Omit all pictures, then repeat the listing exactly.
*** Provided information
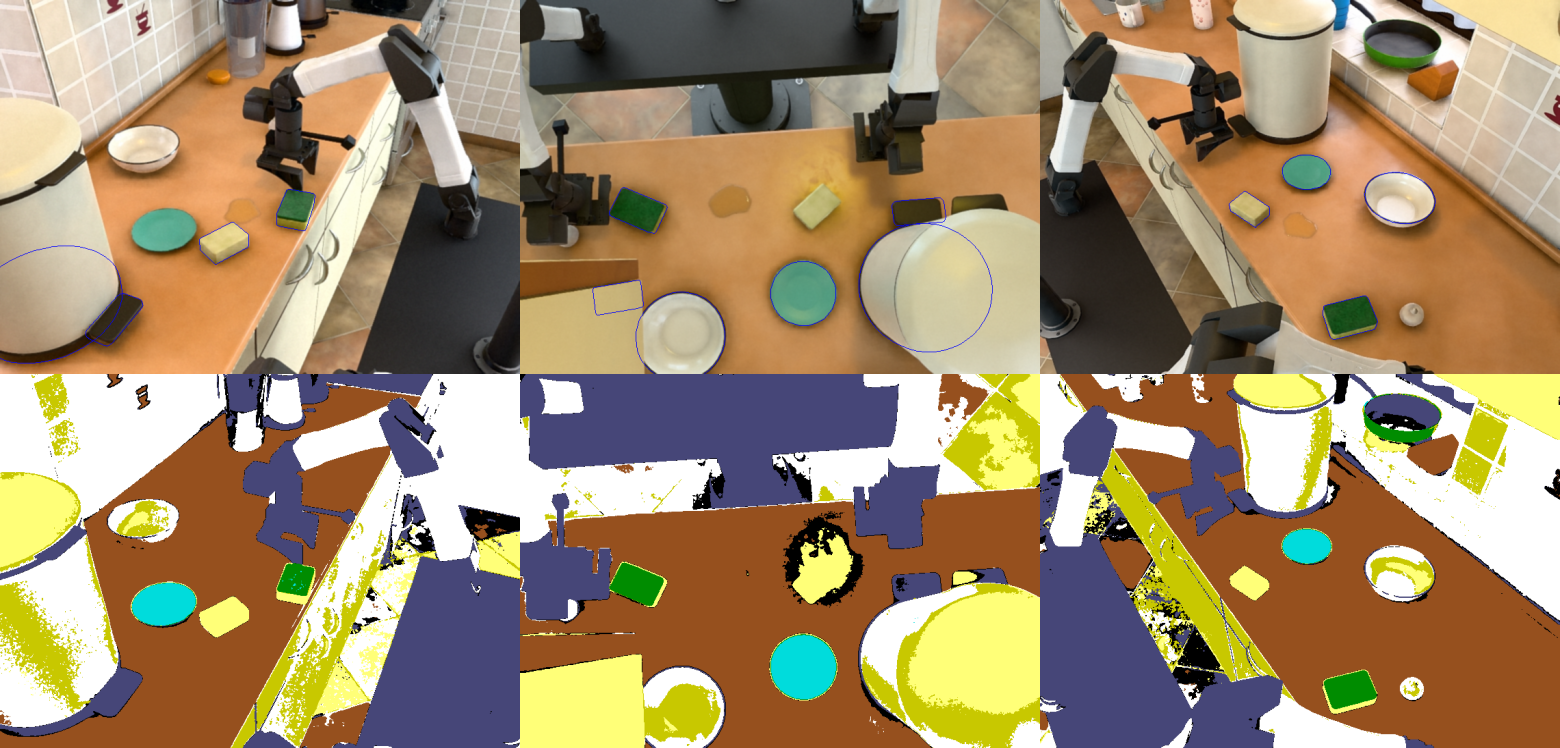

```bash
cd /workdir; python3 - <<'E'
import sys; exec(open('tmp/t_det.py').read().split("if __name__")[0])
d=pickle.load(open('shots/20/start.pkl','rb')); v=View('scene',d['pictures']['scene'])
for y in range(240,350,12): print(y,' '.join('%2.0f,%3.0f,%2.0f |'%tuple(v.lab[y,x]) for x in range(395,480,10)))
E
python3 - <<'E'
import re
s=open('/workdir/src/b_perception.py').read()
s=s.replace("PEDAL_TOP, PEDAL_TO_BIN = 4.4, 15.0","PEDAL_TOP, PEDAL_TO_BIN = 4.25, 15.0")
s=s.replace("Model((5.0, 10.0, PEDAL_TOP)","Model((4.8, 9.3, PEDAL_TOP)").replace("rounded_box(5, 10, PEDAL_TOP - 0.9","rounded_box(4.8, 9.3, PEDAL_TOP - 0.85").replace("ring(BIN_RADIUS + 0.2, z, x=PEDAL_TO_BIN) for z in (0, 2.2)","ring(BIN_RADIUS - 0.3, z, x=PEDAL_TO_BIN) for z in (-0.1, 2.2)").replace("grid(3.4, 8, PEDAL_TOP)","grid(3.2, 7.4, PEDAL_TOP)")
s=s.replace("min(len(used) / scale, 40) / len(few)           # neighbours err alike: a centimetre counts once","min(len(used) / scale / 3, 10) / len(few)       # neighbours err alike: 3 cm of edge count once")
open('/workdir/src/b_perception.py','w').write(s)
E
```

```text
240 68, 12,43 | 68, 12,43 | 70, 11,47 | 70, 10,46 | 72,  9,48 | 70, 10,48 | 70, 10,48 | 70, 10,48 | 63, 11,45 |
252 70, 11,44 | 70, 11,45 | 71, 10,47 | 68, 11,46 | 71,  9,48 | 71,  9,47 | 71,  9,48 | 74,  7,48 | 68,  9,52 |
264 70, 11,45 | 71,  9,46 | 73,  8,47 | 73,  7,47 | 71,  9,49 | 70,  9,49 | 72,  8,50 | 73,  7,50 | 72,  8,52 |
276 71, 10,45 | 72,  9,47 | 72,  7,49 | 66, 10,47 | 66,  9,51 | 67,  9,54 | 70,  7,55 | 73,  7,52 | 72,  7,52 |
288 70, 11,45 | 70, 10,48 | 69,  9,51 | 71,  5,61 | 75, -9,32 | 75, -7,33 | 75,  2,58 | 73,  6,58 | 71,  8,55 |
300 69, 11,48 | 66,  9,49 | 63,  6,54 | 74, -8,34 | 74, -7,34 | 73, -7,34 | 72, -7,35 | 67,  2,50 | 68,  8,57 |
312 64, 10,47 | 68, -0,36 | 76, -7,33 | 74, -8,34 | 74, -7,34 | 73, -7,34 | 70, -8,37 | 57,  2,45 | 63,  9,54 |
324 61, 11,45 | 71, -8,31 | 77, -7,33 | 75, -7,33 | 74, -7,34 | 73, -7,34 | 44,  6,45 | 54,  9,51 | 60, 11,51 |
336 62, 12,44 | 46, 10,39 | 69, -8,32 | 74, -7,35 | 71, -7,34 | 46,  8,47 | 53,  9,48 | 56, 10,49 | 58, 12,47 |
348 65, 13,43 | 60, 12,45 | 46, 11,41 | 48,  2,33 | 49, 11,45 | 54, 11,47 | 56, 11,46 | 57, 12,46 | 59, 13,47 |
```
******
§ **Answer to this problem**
```bash
cd /workdir; python3 - <<'E'
import sys; exec(open('tmp/t_det.py').read().split("if __name__")[0])
d=pickle.load(open('shots/20/start.pkl','rb')); v=View('scene',d['pictures']['scene'])
for y in range(240,350,12): print(y,' '.join('%2.0f,%3.0f,%2.0f |'%tuple(v.lab[y,x]) for x in range(395,480,10)))
E
python3 - <<'E'
import re
s=open('/workdir/src/b_perception.py').read()
s=s.replace("PEDAL_TOP, PEDAL_TO_BIN = 4.4, 15.0","PEDAL_TOP, PEDAL_TO_BIN = 4.25, 15.0")
s=s.replace("Model((5.0, 10.0, PEDAL_TOP)","Model((4.8, 9.3, PEDAL_TOP)").replace("rounded_box(5, 10, PEDAL_TOP - 0.9","rounded_box(4.8, 9.3, PEDAL_TOP - 0.85").replace("ring(BIN_RADIUS + 0.2, z, x=PEDAL_TO_BIN) for z in (0, 2.2)","ring(BIN_RADIUS - 0.3, z, x=PEDAL_TO_BIN) for z in (-0.1, 2.2)").replace("grid(3.4, 8, PEDAL_TOP)","grid(3.2, 7.4, PEDAL_TOP)")
s=s.replace("min(len(used) / scale, 40) / len(few)           # neighbours err alike: a centimetre counts once","min(len(used) / scale / 3, 10) / len(few)       # neighbours err alike: 3 cm of edge count once")
open('/workdir/src/b_perception.py','w').write(s)
E
```

```text
240 68, 12,43 | 68, 12,43 | 70, 11,47 | 70, 10,46 | 72,  9,48 | 70, 10,48 | 70, 10,48 | 70, 10,48 | 63, 11,45 |
252 70, 11,44 | 70, 11,45 | 71, 10,47 | 68, 11,46 | 71,  9,48 | 71,  9,47 | 71,  9,48 | 74,  7,48 | 68,  9,52 |
264 70, 11,45 | 71,  9,46 | 73,  8,47 | 73,  7,47 | 71,  9,49 | 70,  9,49 | 72,  8,50 | 73,  7,50 | 72,  8,52 |
276 71, 10,45 | 72,  9,47 | 72,  7,49 | 66, 10,47 | 66,  9,51 | 67,  9,54 | 70,  7,55 | 73,  7,52 | 72,  7,52 |
288 70, 11,45 | 70, 10,48 | 69,  9,51 | 71,  5,61 | 75, -9,32 | 75, -7,33 | 75,  2,58 | 73,  6,58 | 71,  8,55 |
300 69, 11,48 | 66,  9,49 | 63,  6,54 | 74, -8,34 | 74, -7,34 | 73, -7,34 | 72, -7,35 | 67,  2,50 | 68,  8,57 |
312 64, 10,47 | 68, -0,36 | 76, -7,33 | 74, -8,34 | 74, -7,34 | 73, -7,34 | 70, -8,37 | 57,  2,45 | 63,  9,54 |
324 61, 11,45 | 71, -8,31 | 77, -7,33 | 75, -7,33 | 74, -7,34 | 73, -7,34 | 44,  6,45 | 54,  9,51 | 60, 11,51 |
336 62, 12,44 | 46, 10,39 | 69, -8,32 | 74, -7,35 | 71, -7,34 | 46,  8,47 | 53,  9,48 | 56, 10,49 | 58, 12,47 |
348 65, 13,43 | 60, 12,45 | 46, 11,41 | 48,  2,33 | 49, 11,45 | 54, 11,47 | 56, 11,46 | 57, 12,46 | 59, 13,47 |
```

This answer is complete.